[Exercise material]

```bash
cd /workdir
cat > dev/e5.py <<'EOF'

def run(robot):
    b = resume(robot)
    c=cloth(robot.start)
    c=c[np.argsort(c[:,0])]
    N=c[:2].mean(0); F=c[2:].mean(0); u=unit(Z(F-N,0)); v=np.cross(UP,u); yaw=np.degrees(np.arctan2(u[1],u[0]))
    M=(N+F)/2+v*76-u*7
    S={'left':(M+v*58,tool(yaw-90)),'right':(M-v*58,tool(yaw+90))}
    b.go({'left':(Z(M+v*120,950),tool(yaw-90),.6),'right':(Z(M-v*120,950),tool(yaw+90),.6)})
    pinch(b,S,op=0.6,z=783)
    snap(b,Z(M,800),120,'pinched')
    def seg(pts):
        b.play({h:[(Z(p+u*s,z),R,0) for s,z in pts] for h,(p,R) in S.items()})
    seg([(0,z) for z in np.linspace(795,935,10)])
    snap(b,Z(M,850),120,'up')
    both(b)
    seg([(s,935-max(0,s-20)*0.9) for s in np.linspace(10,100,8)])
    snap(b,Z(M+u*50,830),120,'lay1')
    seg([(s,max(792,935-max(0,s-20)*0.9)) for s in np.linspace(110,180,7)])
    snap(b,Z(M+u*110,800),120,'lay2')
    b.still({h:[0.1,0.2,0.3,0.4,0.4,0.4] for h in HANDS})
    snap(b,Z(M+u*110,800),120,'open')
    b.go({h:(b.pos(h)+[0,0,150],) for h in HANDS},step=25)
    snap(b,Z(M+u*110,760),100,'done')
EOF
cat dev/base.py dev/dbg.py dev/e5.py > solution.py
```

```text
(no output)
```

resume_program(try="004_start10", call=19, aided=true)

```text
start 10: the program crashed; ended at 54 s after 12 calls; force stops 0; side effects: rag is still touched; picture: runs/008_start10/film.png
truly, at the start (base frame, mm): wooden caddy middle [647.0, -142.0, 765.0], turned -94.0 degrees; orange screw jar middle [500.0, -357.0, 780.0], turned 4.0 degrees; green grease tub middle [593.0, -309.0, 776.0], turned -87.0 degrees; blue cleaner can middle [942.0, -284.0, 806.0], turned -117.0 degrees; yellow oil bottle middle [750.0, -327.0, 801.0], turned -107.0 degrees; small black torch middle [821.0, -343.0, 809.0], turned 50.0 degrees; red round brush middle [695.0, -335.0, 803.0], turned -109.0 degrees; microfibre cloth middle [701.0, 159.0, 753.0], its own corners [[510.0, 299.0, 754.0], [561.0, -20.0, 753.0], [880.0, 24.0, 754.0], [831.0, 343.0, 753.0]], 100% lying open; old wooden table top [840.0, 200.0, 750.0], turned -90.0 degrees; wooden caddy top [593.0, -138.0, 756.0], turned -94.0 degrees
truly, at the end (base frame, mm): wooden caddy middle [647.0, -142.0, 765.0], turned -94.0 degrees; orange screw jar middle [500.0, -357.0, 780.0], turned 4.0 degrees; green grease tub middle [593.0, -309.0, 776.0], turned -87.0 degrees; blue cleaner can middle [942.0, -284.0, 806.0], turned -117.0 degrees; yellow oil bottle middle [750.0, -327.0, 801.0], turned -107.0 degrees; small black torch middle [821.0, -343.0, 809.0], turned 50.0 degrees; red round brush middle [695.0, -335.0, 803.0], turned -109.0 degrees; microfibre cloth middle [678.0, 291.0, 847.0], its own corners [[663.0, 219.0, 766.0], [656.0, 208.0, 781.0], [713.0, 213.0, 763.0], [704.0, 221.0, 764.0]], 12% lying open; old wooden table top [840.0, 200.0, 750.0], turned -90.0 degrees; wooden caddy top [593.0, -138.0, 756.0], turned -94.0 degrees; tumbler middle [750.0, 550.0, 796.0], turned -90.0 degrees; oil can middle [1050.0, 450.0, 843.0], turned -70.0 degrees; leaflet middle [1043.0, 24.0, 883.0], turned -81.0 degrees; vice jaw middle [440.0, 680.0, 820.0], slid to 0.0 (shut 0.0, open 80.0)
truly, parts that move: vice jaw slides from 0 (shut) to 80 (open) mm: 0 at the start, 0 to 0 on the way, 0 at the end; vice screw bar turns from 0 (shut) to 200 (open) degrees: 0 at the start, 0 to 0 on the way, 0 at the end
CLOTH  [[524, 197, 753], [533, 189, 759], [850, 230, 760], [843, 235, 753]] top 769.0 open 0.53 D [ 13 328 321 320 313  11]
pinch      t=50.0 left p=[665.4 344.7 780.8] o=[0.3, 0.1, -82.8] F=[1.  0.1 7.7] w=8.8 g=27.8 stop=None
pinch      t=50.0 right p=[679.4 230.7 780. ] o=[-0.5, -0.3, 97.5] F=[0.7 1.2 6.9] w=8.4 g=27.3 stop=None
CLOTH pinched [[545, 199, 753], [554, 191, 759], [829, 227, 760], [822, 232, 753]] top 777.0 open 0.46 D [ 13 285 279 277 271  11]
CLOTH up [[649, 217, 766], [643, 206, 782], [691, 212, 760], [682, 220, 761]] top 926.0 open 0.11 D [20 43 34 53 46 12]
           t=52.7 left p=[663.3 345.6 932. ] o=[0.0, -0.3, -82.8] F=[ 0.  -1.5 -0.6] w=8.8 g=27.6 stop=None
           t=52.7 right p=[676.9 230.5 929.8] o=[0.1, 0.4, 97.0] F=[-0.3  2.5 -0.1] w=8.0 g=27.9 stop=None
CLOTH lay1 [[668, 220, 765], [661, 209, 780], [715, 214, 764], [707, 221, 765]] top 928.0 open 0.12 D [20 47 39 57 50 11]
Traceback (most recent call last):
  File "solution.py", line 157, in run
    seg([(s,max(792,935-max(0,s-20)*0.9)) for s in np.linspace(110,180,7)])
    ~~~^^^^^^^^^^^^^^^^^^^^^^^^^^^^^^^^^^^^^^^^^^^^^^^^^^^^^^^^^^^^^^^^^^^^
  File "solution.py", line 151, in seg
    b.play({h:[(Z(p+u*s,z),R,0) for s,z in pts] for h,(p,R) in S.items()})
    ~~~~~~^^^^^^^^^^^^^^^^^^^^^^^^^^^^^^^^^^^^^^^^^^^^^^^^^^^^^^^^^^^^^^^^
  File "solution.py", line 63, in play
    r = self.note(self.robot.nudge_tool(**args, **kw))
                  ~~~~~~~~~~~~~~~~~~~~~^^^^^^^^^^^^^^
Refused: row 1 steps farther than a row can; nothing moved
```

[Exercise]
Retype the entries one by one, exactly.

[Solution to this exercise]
```bash
cd /workdir
cat > dev/e5.py <<'EOF'

def run(robot):
    b = resume(robot)
    c=cloth(robot.start)
    c=c[np.argsort(c[:,0])]
    N=c[:2].mean(0); F=c[2:].mean(0); u=unit(Z(F-N,0)); v=np.cross(UP,u); yaw=np.degrees(np.arctan2(u[1],u[0]))
    M=(N+F)/2+v*76-u*7
    S={'left':(M+v*58,tool(yaw-90)),'right':(M-v*58,tool(yaw+90))}
    b.go({'left':(Z(M+v*120,950),tool(yaw-90),.6),'right':(Z(M-v*120,950),tool(yaw+90),.6)})
    pinch(b,S,op=0.6,z=783)
    snap(b,Z(M,800),120,'pinched')
    def seg(pts):
        b.play({h:[(Z(p+u*s,z),R,0) for s,z in pts] for h,(p,R) in S.items()})
    seg([(0,z) for z in np.linspace(795,935,10)])
    snap(b,Z(M,850),120,'up')
    both(b)
    seg([(s,935-max(0,s-20)*0.9) for s in np.linspace(10,100,8)])
    snap(b,Z(M+u*50,830),120,'lay1')
    seg([(s,max(792,935-max(0,s-20)*0.9)) for s in np.linspace(110,180,7)])
    snap(b,Z(M+u*110,800),120,'lay2')
    b.still({h:[0.1,0.2,0.3,0.4,0.4,0.4] for h in HANDS})
    snap(b,Z(M+u*110,800),120,'open')
    b.go({h:(b.pos(h)+[0,0,150],) for h in HANDS},step=25)
    snap(b,Z(M+u*110,760),100,'done')
EOF
cat dev/base.py dev/dbg.py dev/e5.py > solution.py
```

```text
(no output)
```

resume_program(try="004_start10", call=19, aided=true)

```text
start 10: the program crashed; ended at 54 s after 12 calls; force stops 0; side effects: rag is still touched; picture: runs/008_start10/film.png
truly, at the start (base frame, mm): wooden caddy middle [647.0, -142.0, 765.0], turned -94.0 degrees; orange screw jar middle [500.0, -357.0, 780.0], turned 4.0 degrees; green grease tub middle [593.0, -309.0, 776.0], turned -87.0 degrees; blue cleaner can middle [942.0, -284.0, 806.0], turned -117.0 degrees; yellow oil bottle middle [750.0, -327.0, 801.0], turned -107.0 degrees; small black torch middle [821.0, -343.0, 809.0], turned 50.0 degrees; red round brush middle [695.0, -335.0, 803.0], turned -109.0 degrees; microfibre cloth middle [701.0, 159.0, 753.0], its own corners [[510.0, 299.0, 754.0], [561.0, -20.0, 753.0], [880.0, 24.0, 754.0], [831.0, 343.0, 753.0]], 100% lying open; old wooden table top [840.0, 200.0, 750.0], turned -90.0 degrees; wooden caddy top [593.0, -138.0, 756.0], turned -94.0 degrees
truly, at the end (base frame, mm): wooden caddy middle [647.0, -142.0, 765.0], turned -94.0 degrees; orange screw jar middle [500.0, -357.0, 780.0], turned 4.0 degrees; green grease tub middle [593.0, -309.0, 776.0], turned -87.0 degrees; blue cleaner can middle [942.0, -284.0, 806.0], turned -117.0 degrees; yellow oil bottle middle [750.0, -327.0, 801.0], turned -107.0 degrees; small black torch middle [821.0, -343.0, 809.0], turned 50.0 degrees; red round brush middle [695.0, -335.0, 803.0], turned -109.0 degrees; microfibre cloth middle [678.0, 291.0, 847.0], its own corners [[663.0, 219.0, 766.0], [656.0, 208.0, 781.0], [713.0, 213.0, 763.0], [704.0, 221.0, 764.0]], 12% lying open; old wooden table top [840.0, 200.0, 750.0], turned -90.0 degrees; wooden caddy top [593.0, -138.0, 756.0], turned -94.0 degrees; tumbler middle [750.0, 550.0, 796.0], turned -90.0 degrees; oil can middle [1050.0, 450.0, 843.0], turned -70.0 degrees; leaflet middle [1043.0, 24.0, 883.0], turned -81.0 degrees; vice jaw middle [440.0, 680.0, 820.0], slid to 0.0 (shut 0.0, open 80.0)
truly, parts that move: vice jaw slides from 0 (shut) to 80 (open) mm: 0 at the start, 0 to 0 on the way, 0 at the end; vice screw bar turns from 0 (shut) to 200 (open) degrees: 0 at the start, 0 to 0 on the way, 0 at the end
CLOTH  [[524, 197, 753], [533, 189, 759], [850, 230, 760], [843, 235, 753]] top 769.0 open 0.53 D [ 13 328 321 320 313  11]
pinch      t=50.0 left p=[665.4 344.7 780.8] o=[0.3, 0.1, -82.8] F=[1.  0.1 7.7] w=8.8 g=27.8 stop=None
pinch      t=50.0 right p=[679.4 230.7 780. ] o=[-0.5, -0.3, 97.5] F=[0.7 1.2 6.9] w=8.4 g=27.3 stop=None
CLOTH pinched [[545, 199, 753], [554, 191, 759], [829, 227, 760], [822, 232, 753]] top 777.0 open 0.46 D [ 13 285 279 277 271  11]
CLOTH up [[649, 217, 766], [643, 206, 782], [691, 212, 760], [682, 220, 761]] top 926.0 open 0.11 D [20 43 34 53 46 12]
           t=52.7 left p=[663.3 345.6 932. ] o=[0.0, -0.3, -82.8] F=[ 0.  -1.5 -0.6] w=8.8 g=27.6 stop=None
           t=52.7 right p=[676.9 230.5 929.8] o=[0.1, 0.4, 97.0] F=[-0.3  2.5 -0.1] w=8.0 g=27.9 stop=None
CLOTH lay1 [[668, 220, 765], [661, 209, 780], [715, 214, 764], [707, 221, 765]] top 928.0 open 0.12 D [20 47 39 57 50 11]
Traceback (most recent call last):
  File "solution.py", line 157, in run
    seg([(s,max(792,935-max(0,s-20)*0.9)) for s in np.linspace(110,180,7)])
    ~~~^^^^^^^^^^^^^^^^^^^^^^^^^^^^^^^^^^^^^^^^^^^^^^^^^^^^^^^^^^^^^^^^^^^^
  File "solution.py", line 151, in seg
    b.play({h:[(Z(p+u*s,z),R,0) for s,z in pts] for h,(p,R) in S.items()})
    ~~~~~~^^^^^^^^^^^^^^^^^^^^^^^^^^^^^^^^^^^^^^^^^^^^^^^^^^^^^^^^^^^^^^^^
  File "solution.py", line 63, in play
    r = self.note(self.robot.nudge_tool(**args, **kw))
                  ~~~~~~~~~~~~~~~~~~~~~^^^^^^^^^^^^^^
Refused: row 1 steps farther than a row can; nothing moved
```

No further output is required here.